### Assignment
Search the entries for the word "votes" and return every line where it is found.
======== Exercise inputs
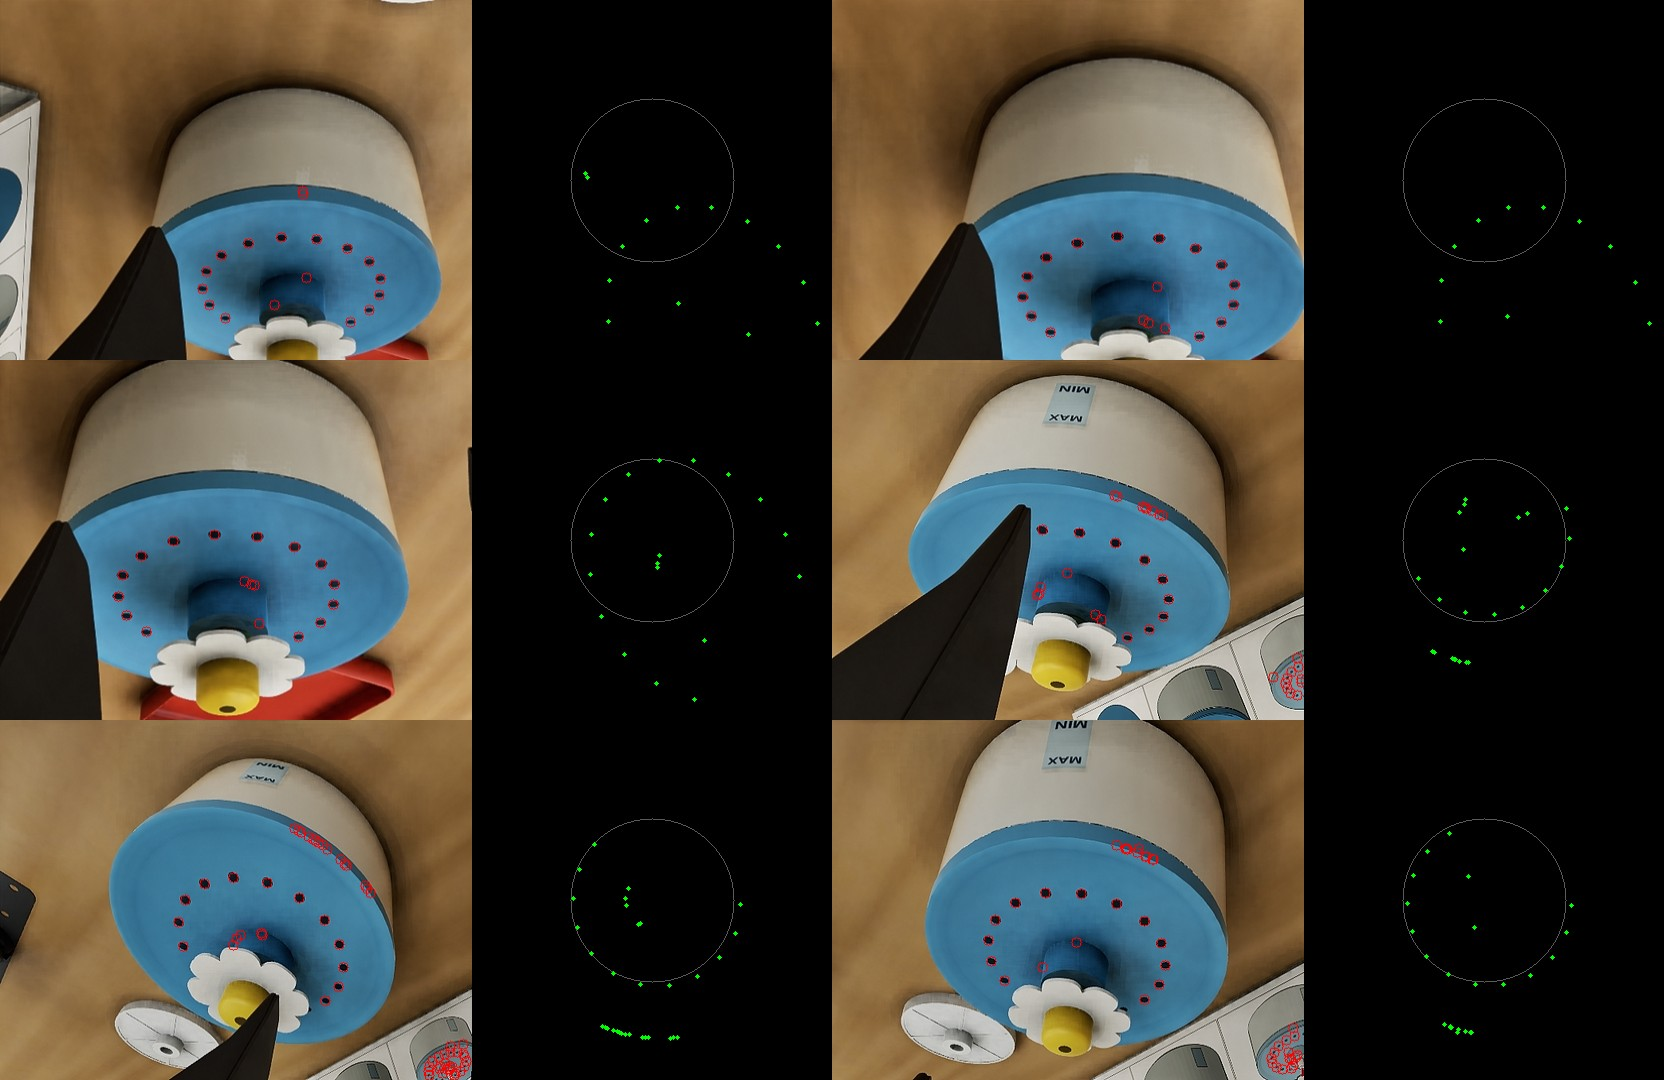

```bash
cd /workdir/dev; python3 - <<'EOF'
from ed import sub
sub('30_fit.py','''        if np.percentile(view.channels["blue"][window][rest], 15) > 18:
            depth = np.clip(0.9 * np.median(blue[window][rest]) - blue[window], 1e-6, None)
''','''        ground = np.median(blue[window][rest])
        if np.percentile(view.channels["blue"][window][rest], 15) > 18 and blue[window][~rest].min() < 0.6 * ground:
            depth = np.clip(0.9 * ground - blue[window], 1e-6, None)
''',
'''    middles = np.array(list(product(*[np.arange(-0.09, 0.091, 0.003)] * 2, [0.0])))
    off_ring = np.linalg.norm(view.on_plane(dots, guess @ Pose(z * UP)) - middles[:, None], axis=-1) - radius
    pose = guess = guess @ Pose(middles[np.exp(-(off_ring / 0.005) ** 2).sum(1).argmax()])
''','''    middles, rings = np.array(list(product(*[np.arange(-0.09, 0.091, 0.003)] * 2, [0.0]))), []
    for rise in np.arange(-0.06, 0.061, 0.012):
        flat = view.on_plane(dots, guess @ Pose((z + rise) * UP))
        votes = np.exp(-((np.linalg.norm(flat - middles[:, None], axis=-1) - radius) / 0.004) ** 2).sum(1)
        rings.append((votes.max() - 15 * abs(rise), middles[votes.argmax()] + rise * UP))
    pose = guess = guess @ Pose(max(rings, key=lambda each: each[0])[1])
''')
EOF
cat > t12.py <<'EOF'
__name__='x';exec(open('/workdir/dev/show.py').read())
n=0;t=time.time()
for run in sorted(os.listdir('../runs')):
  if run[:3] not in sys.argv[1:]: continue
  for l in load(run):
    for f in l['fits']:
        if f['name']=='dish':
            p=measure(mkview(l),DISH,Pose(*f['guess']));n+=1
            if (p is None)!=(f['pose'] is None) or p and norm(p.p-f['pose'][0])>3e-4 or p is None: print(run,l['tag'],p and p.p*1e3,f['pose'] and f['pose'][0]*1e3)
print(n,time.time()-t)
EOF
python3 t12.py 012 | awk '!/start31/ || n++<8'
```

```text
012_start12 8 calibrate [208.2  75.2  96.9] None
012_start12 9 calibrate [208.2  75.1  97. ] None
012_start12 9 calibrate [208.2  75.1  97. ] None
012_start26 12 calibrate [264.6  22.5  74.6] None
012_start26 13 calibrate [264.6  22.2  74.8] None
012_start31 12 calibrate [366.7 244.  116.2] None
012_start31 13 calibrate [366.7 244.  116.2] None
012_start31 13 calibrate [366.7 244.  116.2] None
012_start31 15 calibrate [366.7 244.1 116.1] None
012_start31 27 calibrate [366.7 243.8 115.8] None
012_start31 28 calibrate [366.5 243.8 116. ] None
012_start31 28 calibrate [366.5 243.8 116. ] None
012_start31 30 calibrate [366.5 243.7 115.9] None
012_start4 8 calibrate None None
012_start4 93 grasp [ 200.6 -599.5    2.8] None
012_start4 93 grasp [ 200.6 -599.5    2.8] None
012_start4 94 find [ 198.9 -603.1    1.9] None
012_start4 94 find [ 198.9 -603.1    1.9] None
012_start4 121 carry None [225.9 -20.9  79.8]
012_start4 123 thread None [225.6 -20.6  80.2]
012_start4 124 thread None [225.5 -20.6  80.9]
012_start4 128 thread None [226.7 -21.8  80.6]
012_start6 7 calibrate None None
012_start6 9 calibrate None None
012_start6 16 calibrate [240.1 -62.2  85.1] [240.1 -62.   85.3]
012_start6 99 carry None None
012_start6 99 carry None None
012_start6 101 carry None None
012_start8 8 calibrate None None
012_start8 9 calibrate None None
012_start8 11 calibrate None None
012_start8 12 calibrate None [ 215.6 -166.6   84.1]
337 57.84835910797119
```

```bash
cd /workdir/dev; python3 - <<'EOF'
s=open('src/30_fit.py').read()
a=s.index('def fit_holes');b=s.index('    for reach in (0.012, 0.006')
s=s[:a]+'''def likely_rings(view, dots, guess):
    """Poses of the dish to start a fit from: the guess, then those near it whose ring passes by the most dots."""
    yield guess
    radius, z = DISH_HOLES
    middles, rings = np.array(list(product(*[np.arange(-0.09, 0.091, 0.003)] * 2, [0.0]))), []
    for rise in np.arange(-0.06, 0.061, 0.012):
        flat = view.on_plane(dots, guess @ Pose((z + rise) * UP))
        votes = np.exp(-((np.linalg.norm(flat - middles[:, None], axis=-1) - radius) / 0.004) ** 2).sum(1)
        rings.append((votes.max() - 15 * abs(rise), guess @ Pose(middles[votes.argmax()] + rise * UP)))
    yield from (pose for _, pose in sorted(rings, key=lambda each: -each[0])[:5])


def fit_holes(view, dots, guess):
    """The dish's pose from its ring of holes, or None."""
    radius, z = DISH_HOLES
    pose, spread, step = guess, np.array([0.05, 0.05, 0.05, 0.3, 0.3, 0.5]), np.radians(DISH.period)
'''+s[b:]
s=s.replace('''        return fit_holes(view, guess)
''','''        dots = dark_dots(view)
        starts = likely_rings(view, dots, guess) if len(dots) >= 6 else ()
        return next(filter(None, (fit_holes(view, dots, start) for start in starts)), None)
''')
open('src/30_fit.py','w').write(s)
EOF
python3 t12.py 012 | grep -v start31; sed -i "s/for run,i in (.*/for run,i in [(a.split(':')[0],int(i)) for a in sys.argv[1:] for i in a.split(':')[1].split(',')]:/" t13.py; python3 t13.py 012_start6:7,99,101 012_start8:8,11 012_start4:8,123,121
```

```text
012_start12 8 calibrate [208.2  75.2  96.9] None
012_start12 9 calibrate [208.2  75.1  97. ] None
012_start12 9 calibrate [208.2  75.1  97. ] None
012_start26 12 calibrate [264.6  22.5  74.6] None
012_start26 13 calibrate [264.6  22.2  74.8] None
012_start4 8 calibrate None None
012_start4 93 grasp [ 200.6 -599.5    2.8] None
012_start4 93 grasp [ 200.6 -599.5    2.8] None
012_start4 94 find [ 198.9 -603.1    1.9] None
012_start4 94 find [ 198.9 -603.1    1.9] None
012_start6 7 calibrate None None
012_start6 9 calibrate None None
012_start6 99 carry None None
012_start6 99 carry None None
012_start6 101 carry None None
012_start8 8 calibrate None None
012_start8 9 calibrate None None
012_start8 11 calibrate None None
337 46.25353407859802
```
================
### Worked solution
        votes = np.exp(-((np.linalg.norm(flat - middles[:, None], axis=-1) - radius) / 0.004) ** 2).sum(1)
        rings.append((votes.max() - 15 * abs(rise), middles[votes.argmax()] + rise * UP))
        votes = np.exp(-((np.linalg.norm(flat - middles[:, None], axis=-1) - radius) / 0.004) ** 2).sum(1)
        rings.append((votes.max() - 15 * abs(rise), guess @ Pose(middles[votes.argmax()] + rise * UP)))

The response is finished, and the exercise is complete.